Furthermore, it is evident that the word "comprising" does not exclude other elements or steps, and that the singular does not exclude a plurality. The units or means stated in the invention may also be implemented by one unit or means, either by software or hardware. The terms first, second, etc. are used to denote a name, but not any particular order.

Finally, it should be noted that the above-mentioned embodiments are merely for illustrating the technical solution of the present invention and not for limiting the same, and although the present invention has been described in detail with reference to the preferred embodiments, it should be understood by those skilled in the art that modifications and equivalents may be made to the technical solution of the present invention without departing from the spirit and scope of the technical solution of the present invention.

Claims

1. The building elevation generating method based on the multi-type combination is characterized by comprising the following steps of:

identifying facade information of the integral building block model;

2. A multi-type combination based building facade generation method according to claim 1, characterised in that the integrated building block model comprises room module units and balcony module units, which are distinguished according to a layer or a logo.
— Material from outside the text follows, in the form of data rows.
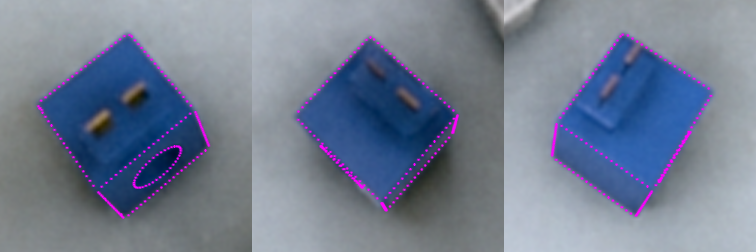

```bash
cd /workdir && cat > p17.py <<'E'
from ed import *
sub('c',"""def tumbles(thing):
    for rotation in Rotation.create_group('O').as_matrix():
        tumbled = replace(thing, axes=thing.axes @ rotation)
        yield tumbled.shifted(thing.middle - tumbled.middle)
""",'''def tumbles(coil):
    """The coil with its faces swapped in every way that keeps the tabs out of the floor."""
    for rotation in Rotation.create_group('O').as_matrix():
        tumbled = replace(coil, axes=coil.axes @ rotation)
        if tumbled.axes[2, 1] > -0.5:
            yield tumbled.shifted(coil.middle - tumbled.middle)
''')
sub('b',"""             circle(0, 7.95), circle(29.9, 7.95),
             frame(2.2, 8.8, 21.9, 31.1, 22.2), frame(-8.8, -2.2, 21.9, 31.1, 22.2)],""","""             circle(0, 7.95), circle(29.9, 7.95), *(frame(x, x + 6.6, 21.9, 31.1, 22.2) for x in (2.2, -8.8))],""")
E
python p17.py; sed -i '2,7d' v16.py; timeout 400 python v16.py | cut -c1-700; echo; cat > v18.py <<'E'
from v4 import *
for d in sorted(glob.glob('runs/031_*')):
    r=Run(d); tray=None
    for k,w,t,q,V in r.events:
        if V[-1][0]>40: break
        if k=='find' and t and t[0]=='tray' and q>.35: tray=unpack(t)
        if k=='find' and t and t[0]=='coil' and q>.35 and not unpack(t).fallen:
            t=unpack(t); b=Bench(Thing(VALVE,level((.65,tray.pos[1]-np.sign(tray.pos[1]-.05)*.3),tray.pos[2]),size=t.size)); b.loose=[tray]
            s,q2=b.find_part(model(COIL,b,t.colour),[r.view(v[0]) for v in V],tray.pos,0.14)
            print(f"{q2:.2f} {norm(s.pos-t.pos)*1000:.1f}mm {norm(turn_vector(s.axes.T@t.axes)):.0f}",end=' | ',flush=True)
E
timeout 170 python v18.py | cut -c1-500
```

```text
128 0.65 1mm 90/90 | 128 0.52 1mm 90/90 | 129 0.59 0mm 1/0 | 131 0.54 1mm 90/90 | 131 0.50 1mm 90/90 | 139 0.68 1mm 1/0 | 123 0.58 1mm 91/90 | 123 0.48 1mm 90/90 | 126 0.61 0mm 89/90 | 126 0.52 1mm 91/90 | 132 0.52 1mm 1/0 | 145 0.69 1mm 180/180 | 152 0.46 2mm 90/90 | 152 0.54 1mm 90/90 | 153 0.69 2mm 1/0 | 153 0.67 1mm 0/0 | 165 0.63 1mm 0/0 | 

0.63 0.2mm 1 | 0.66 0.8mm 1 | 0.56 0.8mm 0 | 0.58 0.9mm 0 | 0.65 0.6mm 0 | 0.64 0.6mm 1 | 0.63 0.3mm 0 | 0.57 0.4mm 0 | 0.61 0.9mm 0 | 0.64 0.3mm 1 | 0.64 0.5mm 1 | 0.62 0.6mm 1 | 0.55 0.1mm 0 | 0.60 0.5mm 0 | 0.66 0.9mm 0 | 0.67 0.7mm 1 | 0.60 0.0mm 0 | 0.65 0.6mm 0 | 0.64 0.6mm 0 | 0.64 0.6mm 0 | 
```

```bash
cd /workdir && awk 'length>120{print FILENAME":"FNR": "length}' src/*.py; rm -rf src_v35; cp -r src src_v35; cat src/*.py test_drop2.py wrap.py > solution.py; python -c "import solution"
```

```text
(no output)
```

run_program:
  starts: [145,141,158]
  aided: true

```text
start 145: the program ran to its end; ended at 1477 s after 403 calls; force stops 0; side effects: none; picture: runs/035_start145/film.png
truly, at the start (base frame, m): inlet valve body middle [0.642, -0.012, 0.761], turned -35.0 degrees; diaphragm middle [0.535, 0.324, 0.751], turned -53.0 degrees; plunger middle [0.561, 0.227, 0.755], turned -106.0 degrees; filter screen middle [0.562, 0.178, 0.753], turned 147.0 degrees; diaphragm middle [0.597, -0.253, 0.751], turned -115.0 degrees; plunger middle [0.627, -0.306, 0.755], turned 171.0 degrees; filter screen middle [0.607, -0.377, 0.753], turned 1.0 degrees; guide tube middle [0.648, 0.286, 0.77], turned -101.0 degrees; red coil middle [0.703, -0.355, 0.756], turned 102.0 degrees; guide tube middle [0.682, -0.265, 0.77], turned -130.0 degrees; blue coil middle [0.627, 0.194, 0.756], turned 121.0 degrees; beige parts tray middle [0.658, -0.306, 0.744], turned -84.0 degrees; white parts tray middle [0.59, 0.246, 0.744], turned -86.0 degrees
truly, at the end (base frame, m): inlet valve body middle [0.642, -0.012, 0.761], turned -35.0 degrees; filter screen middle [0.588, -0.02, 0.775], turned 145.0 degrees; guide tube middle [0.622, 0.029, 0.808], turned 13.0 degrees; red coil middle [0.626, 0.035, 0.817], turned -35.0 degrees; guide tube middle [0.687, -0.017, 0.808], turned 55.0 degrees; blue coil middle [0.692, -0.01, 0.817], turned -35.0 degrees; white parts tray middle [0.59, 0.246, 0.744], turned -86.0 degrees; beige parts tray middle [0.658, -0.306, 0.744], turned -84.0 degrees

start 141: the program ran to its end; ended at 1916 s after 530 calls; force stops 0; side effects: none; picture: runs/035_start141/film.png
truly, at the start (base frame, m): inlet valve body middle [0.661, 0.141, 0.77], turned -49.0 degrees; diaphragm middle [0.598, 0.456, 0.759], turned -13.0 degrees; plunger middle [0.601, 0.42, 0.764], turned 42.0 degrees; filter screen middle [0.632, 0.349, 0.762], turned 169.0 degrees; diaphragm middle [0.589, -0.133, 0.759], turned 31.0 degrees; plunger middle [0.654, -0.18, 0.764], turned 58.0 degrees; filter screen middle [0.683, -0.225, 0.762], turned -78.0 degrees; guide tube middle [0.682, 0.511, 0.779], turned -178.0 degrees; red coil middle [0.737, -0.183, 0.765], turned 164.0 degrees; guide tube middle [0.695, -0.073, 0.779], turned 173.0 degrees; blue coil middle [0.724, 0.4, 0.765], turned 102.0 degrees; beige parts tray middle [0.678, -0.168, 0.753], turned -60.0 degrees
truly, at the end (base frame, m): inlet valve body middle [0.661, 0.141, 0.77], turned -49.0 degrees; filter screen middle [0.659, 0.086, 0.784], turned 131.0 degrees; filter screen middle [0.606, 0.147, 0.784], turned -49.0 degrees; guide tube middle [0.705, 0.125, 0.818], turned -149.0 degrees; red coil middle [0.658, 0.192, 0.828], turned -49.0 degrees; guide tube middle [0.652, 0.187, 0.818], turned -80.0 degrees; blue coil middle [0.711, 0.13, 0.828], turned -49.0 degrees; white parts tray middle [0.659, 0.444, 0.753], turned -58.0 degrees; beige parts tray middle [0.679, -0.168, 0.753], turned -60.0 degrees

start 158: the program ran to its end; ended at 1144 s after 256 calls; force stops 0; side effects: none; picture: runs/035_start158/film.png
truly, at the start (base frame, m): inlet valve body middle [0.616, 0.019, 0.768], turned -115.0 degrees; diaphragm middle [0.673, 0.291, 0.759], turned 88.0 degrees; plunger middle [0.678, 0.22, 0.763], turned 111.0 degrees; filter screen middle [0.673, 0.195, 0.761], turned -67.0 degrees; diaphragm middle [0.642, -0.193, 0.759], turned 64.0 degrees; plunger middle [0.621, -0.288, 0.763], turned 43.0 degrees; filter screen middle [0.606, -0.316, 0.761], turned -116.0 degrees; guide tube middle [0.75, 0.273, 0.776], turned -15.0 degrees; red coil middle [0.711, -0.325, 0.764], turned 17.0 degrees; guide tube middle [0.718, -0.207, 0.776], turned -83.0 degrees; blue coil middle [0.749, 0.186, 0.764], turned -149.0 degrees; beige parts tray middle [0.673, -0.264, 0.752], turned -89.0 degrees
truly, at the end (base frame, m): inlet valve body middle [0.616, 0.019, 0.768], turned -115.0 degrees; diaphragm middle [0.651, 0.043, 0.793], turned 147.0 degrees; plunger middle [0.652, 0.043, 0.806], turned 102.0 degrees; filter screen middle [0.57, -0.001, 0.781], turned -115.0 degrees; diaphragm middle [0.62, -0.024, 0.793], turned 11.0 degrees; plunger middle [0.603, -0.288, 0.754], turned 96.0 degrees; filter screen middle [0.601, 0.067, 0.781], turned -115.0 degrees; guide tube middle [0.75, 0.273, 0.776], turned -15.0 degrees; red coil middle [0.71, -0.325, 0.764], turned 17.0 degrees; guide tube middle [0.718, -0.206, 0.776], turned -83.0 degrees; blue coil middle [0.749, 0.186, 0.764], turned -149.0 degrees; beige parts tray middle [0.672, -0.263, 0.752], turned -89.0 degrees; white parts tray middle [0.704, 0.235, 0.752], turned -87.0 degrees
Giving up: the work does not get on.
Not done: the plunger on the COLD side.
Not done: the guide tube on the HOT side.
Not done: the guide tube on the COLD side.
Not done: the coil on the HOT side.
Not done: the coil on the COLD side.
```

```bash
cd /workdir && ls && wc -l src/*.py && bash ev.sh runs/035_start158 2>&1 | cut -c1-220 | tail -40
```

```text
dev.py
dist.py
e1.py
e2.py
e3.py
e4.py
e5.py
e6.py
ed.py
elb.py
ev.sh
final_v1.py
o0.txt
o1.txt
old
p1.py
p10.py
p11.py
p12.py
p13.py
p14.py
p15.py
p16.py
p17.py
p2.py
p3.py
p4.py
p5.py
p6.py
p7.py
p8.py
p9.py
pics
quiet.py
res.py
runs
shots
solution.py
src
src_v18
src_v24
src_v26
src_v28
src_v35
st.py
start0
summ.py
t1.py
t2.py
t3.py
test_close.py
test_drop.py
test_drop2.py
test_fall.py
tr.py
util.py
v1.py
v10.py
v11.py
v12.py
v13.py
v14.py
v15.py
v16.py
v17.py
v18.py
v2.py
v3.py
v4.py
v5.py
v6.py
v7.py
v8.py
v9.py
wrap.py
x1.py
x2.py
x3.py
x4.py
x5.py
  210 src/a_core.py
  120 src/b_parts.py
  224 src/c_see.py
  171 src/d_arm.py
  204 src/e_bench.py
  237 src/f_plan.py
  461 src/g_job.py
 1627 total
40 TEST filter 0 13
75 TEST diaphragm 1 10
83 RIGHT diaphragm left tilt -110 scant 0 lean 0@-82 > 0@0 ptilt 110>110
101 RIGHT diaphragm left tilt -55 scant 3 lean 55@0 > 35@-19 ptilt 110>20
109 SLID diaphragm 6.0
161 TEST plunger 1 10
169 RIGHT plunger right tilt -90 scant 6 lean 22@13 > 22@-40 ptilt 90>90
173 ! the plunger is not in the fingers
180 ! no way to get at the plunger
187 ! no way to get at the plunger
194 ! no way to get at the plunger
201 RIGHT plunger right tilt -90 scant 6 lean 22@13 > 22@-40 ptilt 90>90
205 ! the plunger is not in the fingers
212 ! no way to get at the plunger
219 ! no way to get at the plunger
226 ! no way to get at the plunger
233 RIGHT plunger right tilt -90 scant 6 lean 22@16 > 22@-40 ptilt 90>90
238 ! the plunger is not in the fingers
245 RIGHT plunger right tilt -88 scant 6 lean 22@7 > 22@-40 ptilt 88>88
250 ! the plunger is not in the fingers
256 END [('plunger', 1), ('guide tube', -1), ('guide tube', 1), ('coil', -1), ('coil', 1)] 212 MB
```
3. The multi-type combination based building facade generation method of claim 2, wherein the identifying facade information for the overall building block model comprises:

recording the coplanarity between all the outer side surfaces;

4. The method for generating a building facade based on multi-type combination according to claim 3, wherein said performing facade combination processing on the whole building block model according to the facade information to obtain facade combination information comprises:

5. The method for generating building facades based on multi-type combination according to claim 4, wherein the step of extracting curve features according to the center points of the respective rectangular facades includes the steps of:

6. The method of generating a multi-type building facade based on a multi-type combination of claim 4, wherein said generating a multi-type facade combination of said entire building block model from said facade information and said facade combination information comprises:

7. The method for generating a building facade based on multi-type combination according to claim 1, wherein said performing facade detail giving processing on the whole building block model according to the multi-type facade combination, obtaining a building facade of the whole building block model comprises:

acquiring elevation detail information of the reference surface;

8. A multi-type combination-based building facade generating device, characterized in that the multi-type combination-based building facade generating device comprises:

9. A computer device, the computer device comprising:

a memory storing at least one instruction, and

A processor executing instructions stored in the memory to implement the multi-type combination-based building facade generation method according to any one of claims 1 to 7.

10. A computer-readable storage medium having stored therein at least one instruction for execution by a processor in a computer device to implement the multi-type combination based building facade generation method according to any one of claims 1 to 7.